CAREER: Closing the Gaps in UWB Localization and Sensing; Algorithms, Architectures, and Prototypes
Award# 2145278 [NSF Award Search]

This project proposes to use a new and upcoming wireless technology called ultra-wideband radios to perform indoor localization at the human navigation scale, fine-grained localization at the scale required for object tracking in indoor spaces, and for intrusion detection through monitoring of disturbances to the wireless profile of an indoor space.

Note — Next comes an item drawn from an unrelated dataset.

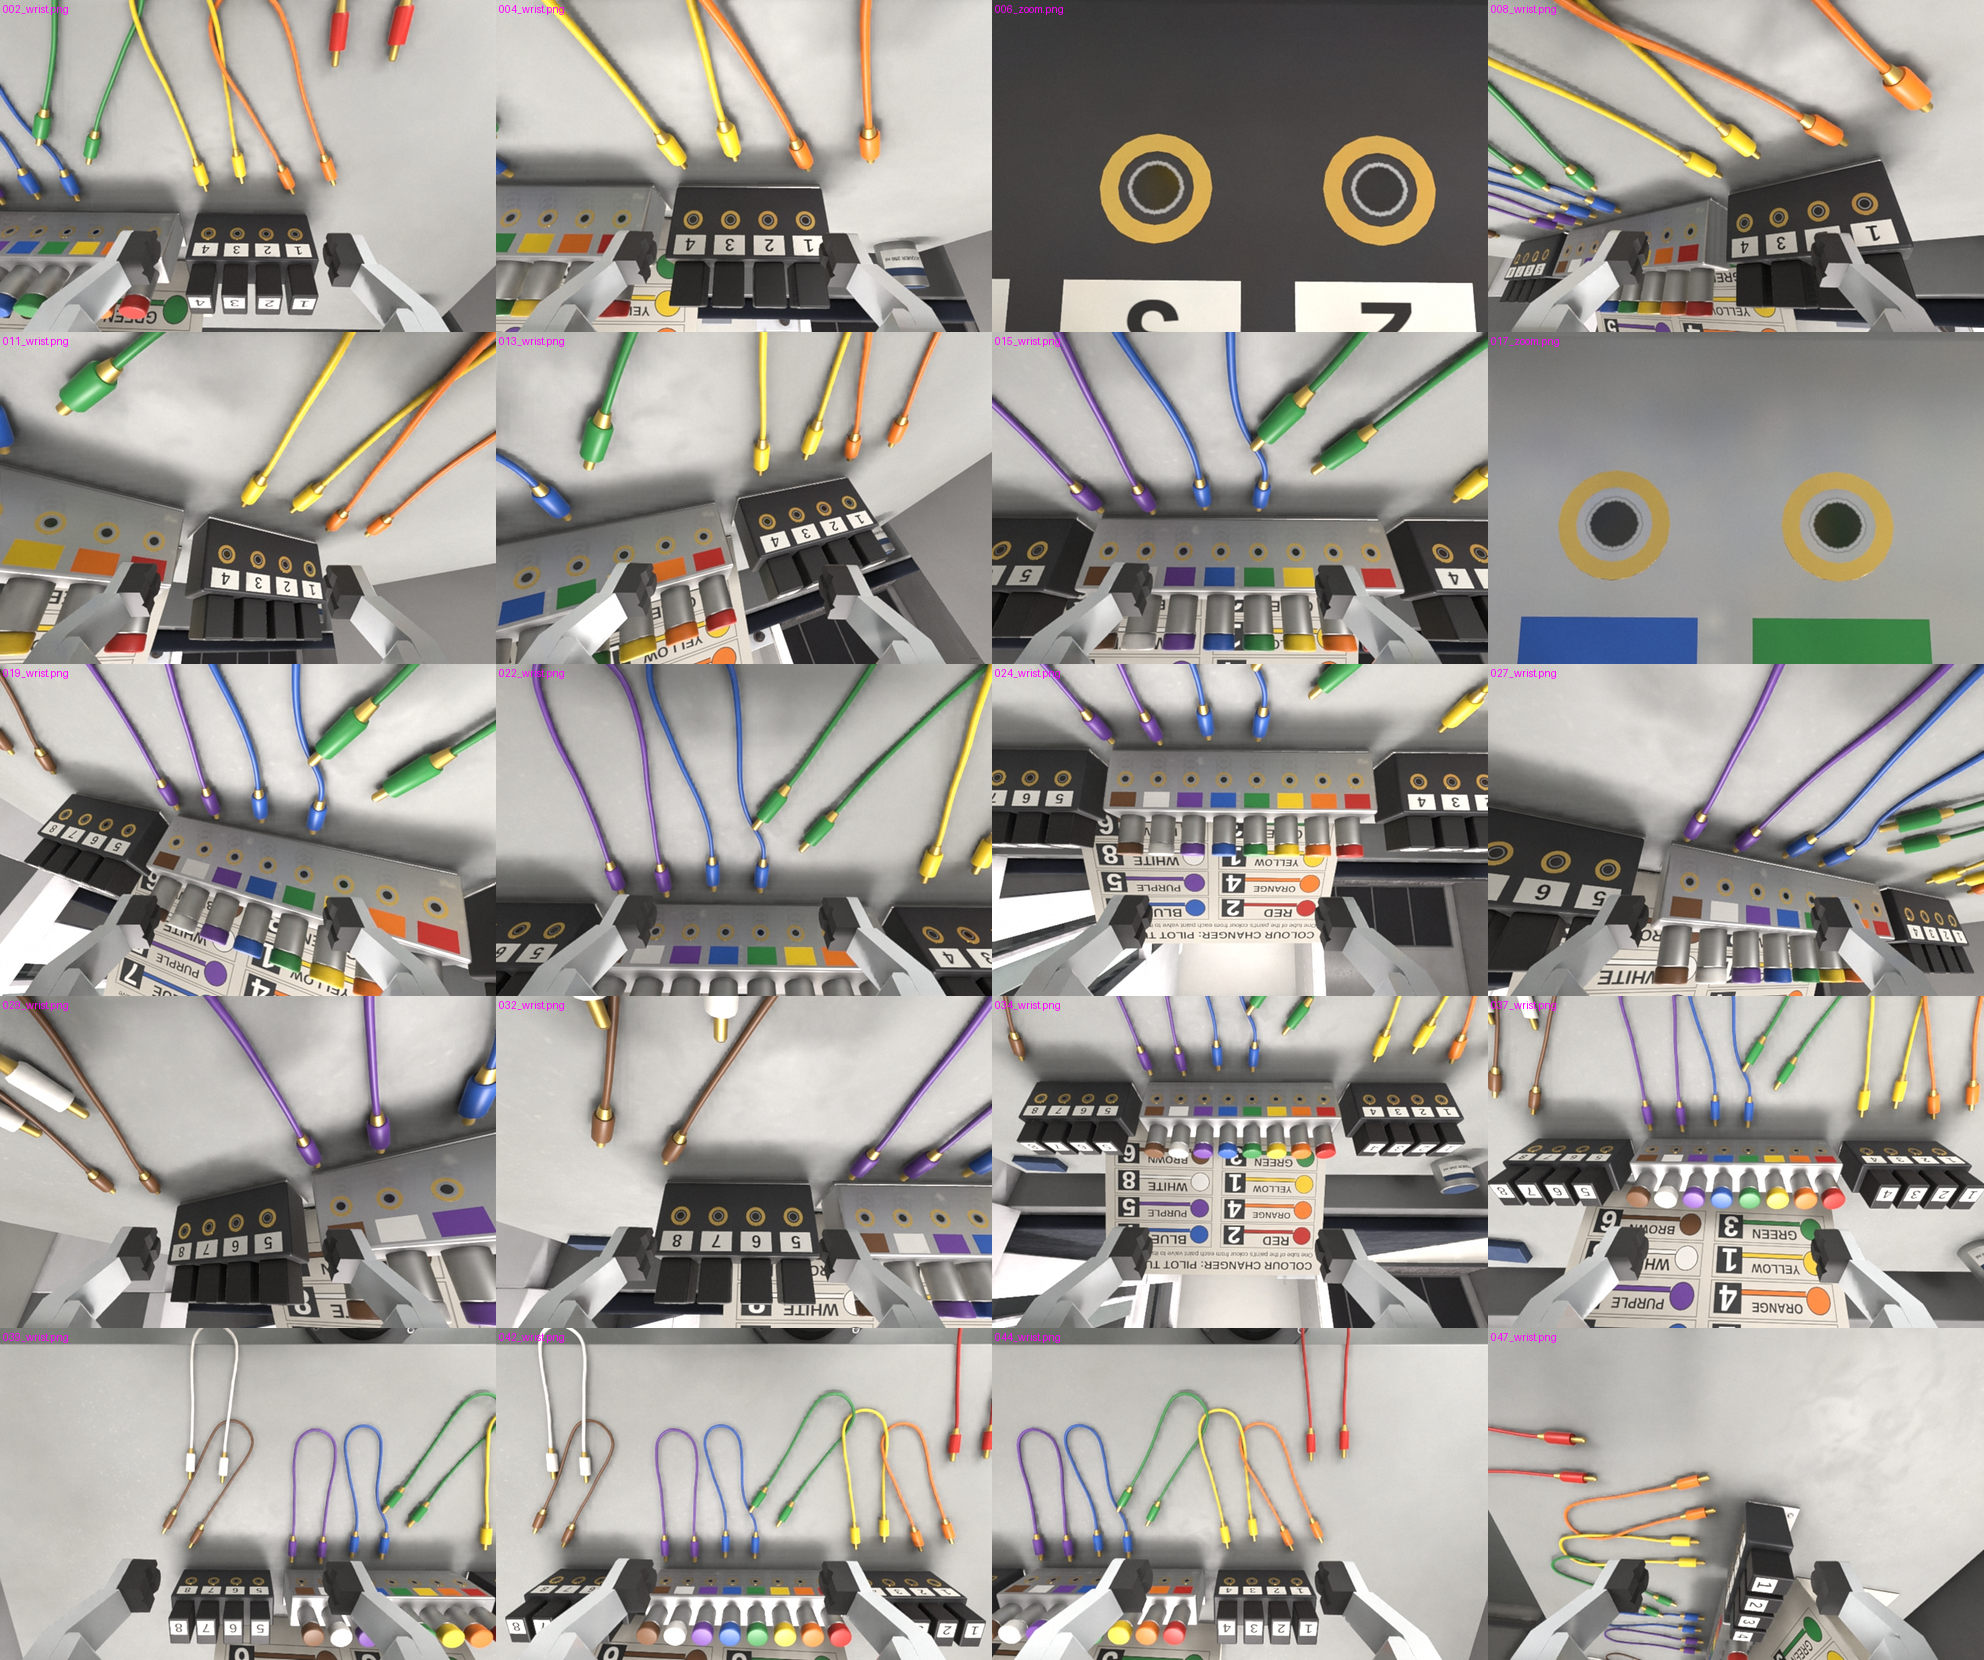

Several applications can benefit from the underlying constructs developed in this work, including indoor navigation and guidance systems, localization and navigation for autonomous agents in complex indoor spaces, tracking movements of robotic arms for accurate task completion as well as for compliance, and protection of valuables through intrusion monitoring and alarm systems. Thus, the fundamental work in this project is expected to impact several industries and advance mobile computing using wireless technology for localization and sensing.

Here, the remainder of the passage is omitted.